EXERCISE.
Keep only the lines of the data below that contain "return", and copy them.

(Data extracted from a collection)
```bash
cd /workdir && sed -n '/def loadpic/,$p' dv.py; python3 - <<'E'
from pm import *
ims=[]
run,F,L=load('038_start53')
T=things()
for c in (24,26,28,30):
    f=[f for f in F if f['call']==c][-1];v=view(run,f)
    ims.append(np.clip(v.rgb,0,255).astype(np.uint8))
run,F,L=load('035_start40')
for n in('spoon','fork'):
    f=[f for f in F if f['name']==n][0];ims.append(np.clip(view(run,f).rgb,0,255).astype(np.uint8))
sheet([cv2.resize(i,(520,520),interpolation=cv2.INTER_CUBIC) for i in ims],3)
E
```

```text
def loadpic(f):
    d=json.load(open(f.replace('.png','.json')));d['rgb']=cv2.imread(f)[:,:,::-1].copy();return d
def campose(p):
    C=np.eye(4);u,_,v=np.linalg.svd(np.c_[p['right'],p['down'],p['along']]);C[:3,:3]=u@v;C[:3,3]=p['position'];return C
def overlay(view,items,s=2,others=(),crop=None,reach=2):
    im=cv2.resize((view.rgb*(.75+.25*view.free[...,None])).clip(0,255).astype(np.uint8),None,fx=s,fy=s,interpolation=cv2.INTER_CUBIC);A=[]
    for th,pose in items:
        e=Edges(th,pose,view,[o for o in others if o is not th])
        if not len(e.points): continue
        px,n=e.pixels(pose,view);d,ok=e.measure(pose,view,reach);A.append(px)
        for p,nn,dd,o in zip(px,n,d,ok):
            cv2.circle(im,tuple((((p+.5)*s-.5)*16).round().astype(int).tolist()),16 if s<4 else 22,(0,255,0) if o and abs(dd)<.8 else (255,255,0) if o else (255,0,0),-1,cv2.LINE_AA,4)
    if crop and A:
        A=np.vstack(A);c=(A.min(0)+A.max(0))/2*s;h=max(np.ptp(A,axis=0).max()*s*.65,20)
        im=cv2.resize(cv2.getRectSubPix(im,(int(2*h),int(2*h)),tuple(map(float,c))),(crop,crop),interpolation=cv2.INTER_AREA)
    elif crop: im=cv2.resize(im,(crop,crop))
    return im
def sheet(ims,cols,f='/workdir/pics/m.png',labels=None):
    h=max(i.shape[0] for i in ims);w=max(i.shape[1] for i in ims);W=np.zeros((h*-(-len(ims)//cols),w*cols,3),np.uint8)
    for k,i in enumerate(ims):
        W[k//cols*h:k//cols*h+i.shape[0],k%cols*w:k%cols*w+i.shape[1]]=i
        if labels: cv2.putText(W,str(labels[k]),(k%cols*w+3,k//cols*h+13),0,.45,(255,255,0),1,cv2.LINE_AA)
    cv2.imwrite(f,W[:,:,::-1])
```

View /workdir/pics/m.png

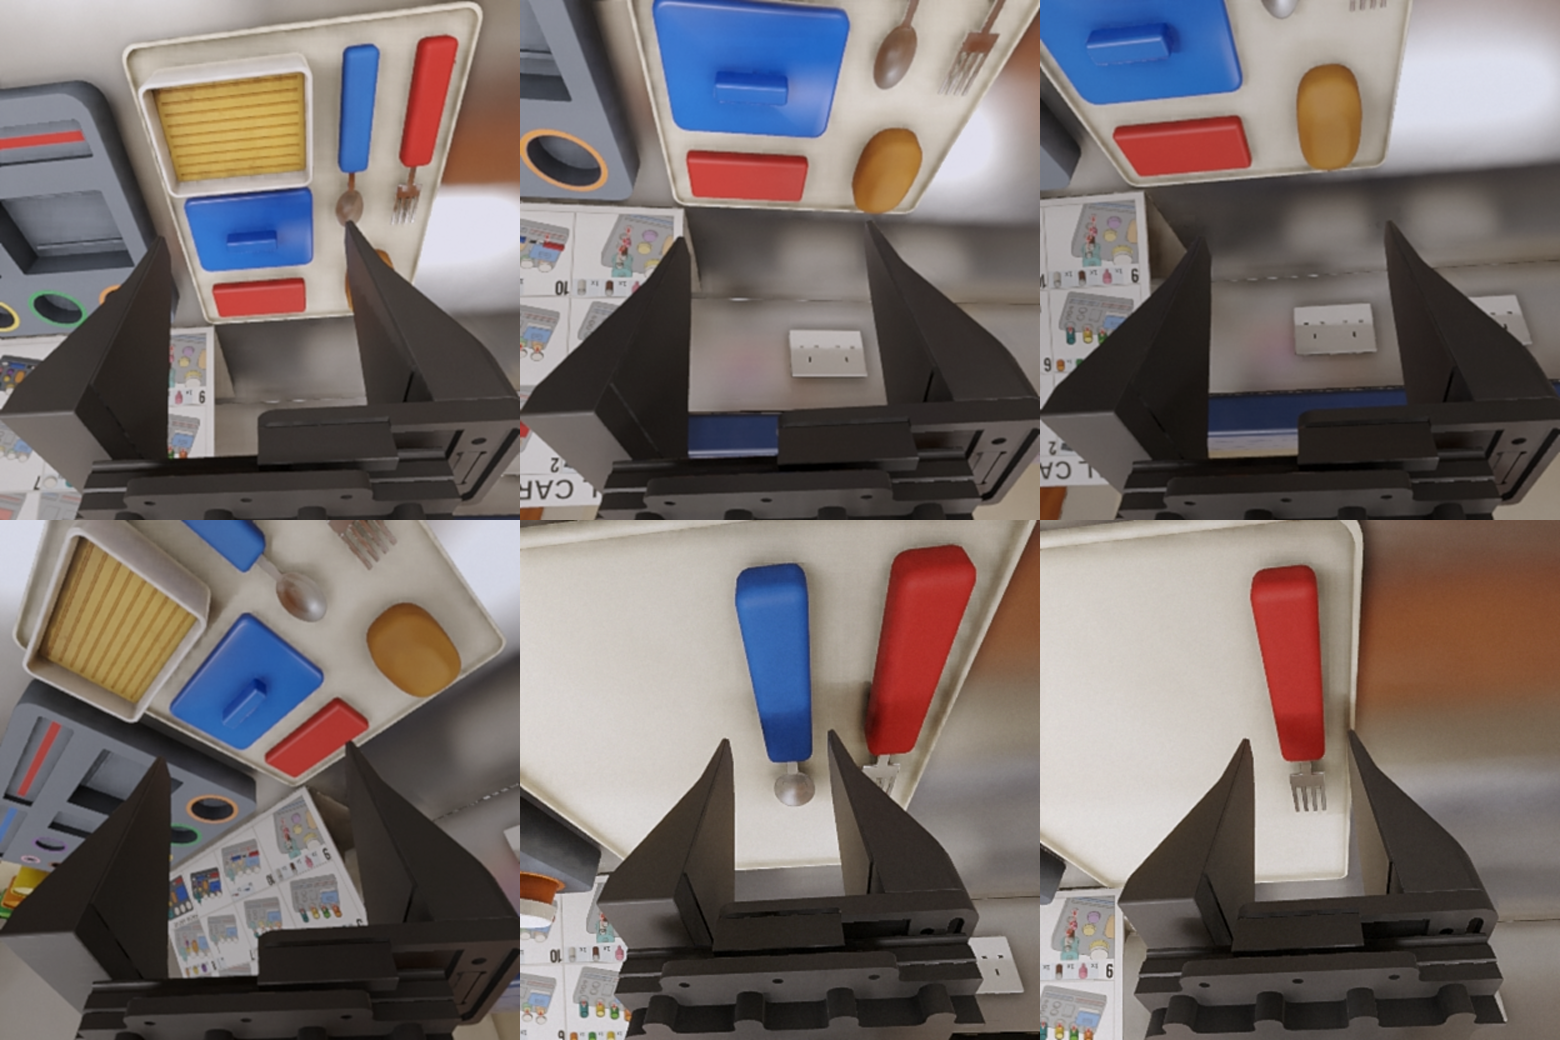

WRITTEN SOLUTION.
    d=json.load(open(f.replace('.png','.json')));d['rgb']=cv2.imread(f)[:,:,::-1].copy();return d
    C=np.eye(4);u,_,v=np.linalg.svd(np.c_[p['right'],p['down'],p['along']]);C[:3,:3]=u@v;C[:3,3]=p['position'];return C
    return im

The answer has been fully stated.